From 2006 to 2015, RNI use increased from 48.13% to 62.13% (Pfor trend <.001). The 10-year survival for WB alone versus WB + RNI was 83.6% and 79.5%, respectively (P= .14). On MVA analysis, the addition of RNI compared to WB alone was not associated with a survival benefit (WB vs. WB + RNI: hazard ratio 0.80, 95% confidence interval, 0.58-1.11, P= .19). Results were unchanged after propensity score-based adjustment.

CONCLUSION

For women with cN1 BC who convert to ypN0 following NAC and breast conserving surgery with SLNB alone, more extensive RNI may not provide a long-term survival benefit.
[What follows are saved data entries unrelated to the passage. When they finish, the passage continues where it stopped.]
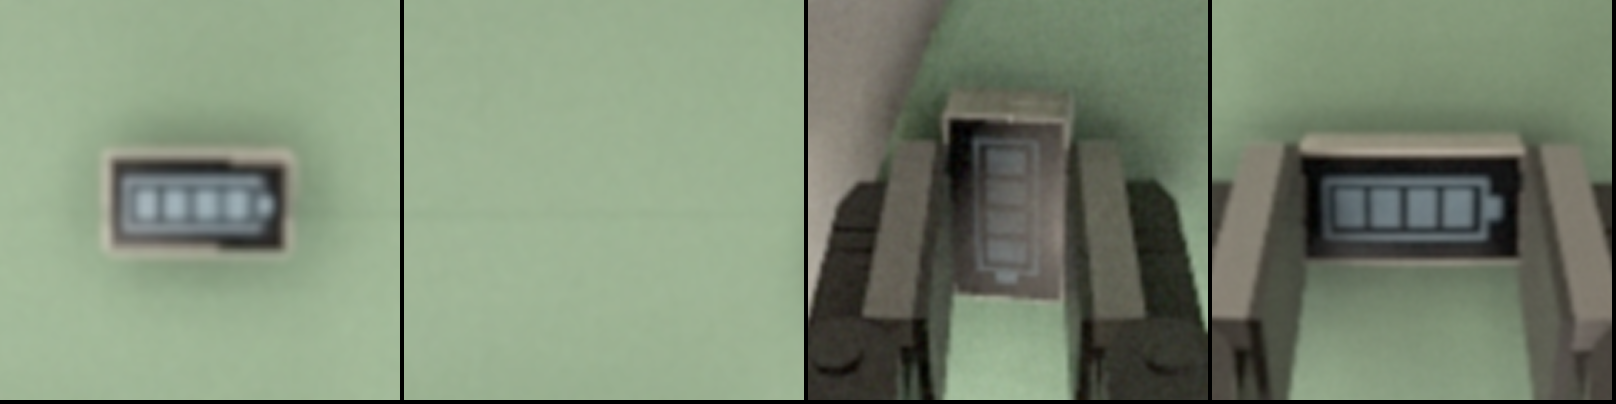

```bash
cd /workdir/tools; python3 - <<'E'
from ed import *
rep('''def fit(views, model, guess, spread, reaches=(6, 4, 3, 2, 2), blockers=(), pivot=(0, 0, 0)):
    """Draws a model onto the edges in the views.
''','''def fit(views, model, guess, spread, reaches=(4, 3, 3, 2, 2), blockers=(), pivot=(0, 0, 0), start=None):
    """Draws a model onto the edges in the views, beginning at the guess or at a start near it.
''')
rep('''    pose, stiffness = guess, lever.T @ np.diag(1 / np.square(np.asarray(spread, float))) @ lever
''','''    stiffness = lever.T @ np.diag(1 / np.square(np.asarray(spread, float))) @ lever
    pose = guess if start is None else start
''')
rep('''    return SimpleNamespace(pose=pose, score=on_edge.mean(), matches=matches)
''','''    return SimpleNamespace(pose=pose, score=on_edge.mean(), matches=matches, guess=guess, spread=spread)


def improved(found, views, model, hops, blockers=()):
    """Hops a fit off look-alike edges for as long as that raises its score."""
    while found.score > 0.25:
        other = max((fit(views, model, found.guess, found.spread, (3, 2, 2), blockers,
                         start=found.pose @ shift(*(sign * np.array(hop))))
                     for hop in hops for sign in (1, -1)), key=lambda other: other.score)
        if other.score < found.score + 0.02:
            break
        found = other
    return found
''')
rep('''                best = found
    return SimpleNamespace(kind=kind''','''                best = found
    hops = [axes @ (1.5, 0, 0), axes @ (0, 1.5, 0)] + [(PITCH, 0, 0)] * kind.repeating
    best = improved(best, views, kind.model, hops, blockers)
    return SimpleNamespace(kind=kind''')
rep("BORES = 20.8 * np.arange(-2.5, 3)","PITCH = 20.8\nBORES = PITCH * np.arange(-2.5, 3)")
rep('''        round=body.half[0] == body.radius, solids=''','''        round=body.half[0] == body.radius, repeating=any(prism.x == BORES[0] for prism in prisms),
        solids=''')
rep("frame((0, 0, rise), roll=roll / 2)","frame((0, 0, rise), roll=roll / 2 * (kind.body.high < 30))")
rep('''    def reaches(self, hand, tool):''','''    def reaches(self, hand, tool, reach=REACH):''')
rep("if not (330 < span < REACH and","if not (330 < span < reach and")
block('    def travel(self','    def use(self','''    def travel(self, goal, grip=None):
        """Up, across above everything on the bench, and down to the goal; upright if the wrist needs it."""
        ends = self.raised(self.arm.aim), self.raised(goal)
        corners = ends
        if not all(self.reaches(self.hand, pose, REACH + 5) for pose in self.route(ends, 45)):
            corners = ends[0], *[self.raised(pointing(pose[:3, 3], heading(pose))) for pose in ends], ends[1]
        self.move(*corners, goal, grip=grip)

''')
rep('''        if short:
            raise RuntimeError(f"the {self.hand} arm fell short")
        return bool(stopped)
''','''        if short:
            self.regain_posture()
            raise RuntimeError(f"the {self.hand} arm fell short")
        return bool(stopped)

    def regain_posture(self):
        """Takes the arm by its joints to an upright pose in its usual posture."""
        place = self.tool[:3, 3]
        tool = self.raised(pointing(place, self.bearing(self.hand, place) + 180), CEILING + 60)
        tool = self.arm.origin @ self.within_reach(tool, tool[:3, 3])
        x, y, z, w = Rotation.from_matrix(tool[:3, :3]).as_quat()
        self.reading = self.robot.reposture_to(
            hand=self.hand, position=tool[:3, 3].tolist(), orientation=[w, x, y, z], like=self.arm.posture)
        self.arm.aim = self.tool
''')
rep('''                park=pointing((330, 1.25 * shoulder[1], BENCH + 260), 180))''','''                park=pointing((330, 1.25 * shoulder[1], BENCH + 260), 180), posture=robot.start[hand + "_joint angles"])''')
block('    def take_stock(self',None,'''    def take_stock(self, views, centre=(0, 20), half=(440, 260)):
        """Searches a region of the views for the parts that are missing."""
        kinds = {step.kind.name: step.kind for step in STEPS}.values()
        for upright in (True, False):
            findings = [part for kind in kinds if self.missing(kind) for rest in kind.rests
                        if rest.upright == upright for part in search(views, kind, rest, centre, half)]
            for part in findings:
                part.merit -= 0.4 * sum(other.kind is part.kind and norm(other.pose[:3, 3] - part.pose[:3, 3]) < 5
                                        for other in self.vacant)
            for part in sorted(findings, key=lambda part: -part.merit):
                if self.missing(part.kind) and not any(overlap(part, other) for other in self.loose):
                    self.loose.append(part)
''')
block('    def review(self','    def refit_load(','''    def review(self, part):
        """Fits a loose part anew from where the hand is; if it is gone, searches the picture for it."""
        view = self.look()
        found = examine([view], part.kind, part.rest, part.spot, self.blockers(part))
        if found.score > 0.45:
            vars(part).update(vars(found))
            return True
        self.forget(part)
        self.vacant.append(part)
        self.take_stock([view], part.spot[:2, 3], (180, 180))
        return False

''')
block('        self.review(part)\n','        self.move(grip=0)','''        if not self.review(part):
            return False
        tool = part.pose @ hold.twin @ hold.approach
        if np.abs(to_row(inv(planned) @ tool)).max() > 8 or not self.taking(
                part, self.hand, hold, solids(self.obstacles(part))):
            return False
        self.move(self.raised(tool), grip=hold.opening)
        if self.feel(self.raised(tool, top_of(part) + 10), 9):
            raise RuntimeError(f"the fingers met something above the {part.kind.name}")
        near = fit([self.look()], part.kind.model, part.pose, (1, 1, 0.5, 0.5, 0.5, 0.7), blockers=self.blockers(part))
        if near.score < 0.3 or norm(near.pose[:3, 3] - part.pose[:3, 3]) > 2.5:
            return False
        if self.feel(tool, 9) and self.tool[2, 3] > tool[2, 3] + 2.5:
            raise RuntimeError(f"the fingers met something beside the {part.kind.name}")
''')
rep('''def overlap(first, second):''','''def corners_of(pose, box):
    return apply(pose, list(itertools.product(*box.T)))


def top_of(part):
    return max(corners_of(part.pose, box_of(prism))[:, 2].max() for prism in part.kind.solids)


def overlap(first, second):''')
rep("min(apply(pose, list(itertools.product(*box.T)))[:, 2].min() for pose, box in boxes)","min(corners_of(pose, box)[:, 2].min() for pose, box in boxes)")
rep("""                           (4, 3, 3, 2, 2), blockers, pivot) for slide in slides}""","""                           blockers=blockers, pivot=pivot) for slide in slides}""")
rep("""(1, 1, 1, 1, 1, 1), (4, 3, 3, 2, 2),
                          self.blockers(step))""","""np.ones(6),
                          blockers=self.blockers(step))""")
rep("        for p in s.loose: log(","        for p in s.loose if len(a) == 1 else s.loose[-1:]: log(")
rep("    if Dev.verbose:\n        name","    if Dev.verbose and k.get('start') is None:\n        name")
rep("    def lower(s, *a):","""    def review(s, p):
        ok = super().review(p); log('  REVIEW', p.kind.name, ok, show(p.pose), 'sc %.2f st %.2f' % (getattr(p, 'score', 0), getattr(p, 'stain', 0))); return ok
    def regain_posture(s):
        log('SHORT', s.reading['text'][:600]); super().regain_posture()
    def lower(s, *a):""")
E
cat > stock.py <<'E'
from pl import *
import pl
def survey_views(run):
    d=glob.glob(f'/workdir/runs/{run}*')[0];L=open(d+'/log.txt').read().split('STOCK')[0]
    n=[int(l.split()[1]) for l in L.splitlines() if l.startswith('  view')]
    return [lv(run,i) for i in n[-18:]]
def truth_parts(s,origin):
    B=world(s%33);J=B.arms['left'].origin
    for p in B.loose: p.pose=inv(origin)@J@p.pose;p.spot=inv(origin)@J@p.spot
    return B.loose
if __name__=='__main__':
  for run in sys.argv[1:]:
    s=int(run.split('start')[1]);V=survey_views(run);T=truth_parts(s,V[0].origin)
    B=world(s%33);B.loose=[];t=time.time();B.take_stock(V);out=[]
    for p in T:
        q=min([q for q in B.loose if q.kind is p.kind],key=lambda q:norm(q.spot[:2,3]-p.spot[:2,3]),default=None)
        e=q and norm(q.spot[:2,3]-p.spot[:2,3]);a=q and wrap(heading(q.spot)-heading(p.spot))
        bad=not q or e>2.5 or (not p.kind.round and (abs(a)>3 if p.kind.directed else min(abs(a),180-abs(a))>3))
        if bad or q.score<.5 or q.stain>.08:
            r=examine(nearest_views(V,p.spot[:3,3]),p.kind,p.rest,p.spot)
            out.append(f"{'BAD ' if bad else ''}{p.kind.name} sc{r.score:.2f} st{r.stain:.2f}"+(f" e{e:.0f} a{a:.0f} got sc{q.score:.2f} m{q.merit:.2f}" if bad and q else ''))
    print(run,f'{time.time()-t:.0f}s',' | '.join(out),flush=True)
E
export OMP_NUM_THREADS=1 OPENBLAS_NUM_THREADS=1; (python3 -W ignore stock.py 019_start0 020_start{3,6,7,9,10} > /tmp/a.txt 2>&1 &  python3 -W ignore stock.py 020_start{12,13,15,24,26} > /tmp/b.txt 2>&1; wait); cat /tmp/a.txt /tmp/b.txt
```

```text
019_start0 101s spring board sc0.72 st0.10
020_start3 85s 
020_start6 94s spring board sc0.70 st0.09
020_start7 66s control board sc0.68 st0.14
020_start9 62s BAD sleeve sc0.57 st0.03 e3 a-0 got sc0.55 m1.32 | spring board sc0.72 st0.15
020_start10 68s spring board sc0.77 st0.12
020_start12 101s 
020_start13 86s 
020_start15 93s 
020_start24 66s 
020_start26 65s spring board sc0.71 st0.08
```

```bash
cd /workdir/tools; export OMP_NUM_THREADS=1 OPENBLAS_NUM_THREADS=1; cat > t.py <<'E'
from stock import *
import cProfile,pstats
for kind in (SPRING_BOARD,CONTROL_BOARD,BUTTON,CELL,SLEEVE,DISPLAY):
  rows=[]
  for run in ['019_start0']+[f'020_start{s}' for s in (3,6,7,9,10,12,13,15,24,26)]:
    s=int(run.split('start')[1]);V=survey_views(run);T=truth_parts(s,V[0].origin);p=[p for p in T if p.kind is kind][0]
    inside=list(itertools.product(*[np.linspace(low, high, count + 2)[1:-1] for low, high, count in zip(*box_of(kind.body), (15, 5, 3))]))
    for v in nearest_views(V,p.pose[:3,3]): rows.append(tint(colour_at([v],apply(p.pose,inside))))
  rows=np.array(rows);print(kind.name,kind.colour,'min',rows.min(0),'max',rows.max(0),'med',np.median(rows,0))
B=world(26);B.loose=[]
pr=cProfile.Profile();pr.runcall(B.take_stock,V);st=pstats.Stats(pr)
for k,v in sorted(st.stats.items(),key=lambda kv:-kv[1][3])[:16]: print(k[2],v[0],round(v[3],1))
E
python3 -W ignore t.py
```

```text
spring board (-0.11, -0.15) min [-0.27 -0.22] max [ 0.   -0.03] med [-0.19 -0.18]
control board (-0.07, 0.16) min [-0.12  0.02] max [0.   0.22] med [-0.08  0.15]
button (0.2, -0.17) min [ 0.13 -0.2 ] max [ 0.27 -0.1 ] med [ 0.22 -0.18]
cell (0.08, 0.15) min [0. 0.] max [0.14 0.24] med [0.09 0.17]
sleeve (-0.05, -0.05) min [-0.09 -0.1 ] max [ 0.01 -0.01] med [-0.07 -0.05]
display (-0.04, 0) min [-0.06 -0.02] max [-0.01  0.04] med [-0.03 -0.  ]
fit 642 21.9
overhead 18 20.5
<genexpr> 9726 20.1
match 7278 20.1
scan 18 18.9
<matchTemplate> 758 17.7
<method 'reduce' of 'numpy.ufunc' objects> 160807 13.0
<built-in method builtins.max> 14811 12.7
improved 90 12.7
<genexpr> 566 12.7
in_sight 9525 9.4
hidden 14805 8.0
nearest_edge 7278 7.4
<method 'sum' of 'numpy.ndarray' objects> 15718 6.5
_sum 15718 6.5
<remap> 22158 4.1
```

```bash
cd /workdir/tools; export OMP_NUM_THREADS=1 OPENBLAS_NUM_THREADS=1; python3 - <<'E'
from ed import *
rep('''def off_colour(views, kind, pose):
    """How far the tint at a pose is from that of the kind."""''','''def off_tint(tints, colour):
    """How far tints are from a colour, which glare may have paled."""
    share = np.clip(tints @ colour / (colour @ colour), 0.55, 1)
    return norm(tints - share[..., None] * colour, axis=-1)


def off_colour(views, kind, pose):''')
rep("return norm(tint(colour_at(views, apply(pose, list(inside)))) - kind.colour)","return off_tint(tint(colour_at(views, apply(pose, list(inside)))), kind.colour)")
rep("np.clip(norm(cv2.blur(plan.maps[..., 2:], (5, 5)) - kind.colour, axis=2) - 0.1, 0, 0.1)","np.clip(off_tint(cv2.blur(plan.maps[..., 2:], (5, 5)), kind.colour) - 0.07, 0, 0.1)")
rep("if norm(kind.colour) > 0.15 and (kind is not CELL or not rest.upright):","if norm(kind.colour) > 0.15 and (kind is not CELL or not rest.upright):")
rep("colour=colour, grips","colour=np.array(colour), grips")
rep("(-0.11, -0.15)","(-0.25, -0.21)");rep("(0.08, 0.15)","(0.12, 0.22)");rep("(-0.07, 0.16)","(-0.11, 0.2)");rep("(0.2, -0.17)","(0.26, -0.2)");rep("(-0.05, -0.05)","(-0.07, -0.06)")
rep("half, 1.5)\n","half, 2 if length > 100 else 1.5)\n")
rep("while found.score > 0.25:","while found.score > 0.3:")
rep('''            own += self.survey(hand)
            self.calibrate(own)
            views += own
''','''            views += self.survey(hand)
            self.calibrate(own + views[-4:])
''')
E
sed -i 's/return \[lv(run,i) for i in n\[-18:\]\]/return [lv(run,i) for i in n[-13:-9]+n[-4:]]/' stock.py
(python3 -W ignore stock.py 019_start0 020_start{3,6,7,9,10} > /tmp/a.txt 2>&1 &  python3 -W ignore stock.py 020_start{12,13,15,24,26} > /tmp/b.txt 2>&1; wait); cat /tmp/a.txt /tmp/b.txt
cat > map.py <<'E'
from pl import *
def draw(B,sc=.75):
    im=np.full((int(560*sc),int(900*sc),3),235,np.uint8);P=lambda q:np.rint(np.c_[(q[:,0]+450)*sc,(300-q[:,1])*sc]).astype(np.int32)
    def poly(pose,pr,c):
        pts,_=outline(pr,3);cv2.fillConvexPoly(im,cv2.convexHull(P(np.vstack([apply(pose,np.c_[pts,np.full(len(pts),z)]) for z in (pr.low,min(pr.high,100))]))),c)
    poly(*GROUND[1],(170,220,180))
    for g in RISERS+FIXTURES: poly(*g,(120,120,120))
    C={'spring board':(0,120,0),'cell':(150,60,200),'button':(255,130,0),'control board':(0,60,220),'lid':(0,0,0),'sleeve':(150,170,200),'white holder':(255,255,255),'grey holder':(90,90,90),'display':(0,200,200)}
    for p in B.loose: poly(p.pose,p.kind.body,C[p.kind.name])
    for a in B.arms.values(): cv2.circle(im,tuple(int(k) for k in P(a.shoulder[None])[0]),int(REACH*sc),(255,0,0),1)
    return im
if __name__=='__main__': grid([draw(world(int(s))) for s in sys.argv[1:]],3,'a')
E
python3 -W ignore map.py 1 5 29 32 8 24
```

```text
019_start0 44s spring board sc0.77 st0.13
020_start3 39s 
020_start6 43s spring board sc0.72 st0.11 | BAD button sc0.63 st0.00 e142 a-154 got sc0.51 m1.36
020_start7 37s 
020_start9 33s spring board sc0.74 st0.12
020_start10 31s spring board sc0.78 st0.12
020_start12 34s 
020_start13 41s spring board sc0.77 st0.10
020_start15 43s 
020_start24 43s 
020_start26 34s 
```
Prospective validation via the NSABP B-51 trial will be essential.

摘要

简介

新辅助化疗(NAC)越来越多地用于可手术乳腺癌(BC)。在接受 NAC 后临床淋巴结阳性(cN1)但病理淋巴结阴性(ypN0)的患者中,适当的放疗(RT)野(即全乳[WB]±区域淋巴结照射[RNI])尚不清楚,这也是正在进行的 NSABP B-51 试验的主题。我们旨在比较 NAC 后行保乳手术和前哨淋巴结活检(SLNB)的 cN1、ypN0 女性中,接受 WB RT 加或不加 RNI 后的结果。

患者和方法

我们在国家癌症数据库中确定了所有在 2006 年至 2015 年间接受 NAC 后行保乳手术和 SLNB 的 cN1、ypN0 BC 患者。使用 Cochran-Armitage 检验评估 RNI 的使用情况。Kaplan-Meier 法和基于倾向评分加权调整的 Kaplan-Meier 法以及多变量(MVA)Cox 比例风险模型比较 WB RT 单药治疗与 WB+RNI 的总生存率。

结果

2006 年至 2015 年,RNI 的使用率从 48.13%增加到 62.13%(P趋势<.001)。WB 单药治疗与 WB+RNI 的 10 年生存率分别为 83.6%和 79.5%(P=.14)。在 MVA 分析中,与 WB 单药治疗相比,加用 RNI 并不能带来生存获益(WB 与 WB+RNI:风险比 0.80,95%置信区间,0.58-1.11,P=.19)。在基于倾向评分的调整后,结果保持不变。

结论

对于接受 NAC 后行保乳手术和 SLNB 的 cN1 BC 且转化为 ypN0 的女性,更广泛的 RNI 可能不会带来长期生存获益。通过 NSABP B-51 试验进行前瞻性验证将是至关重要的。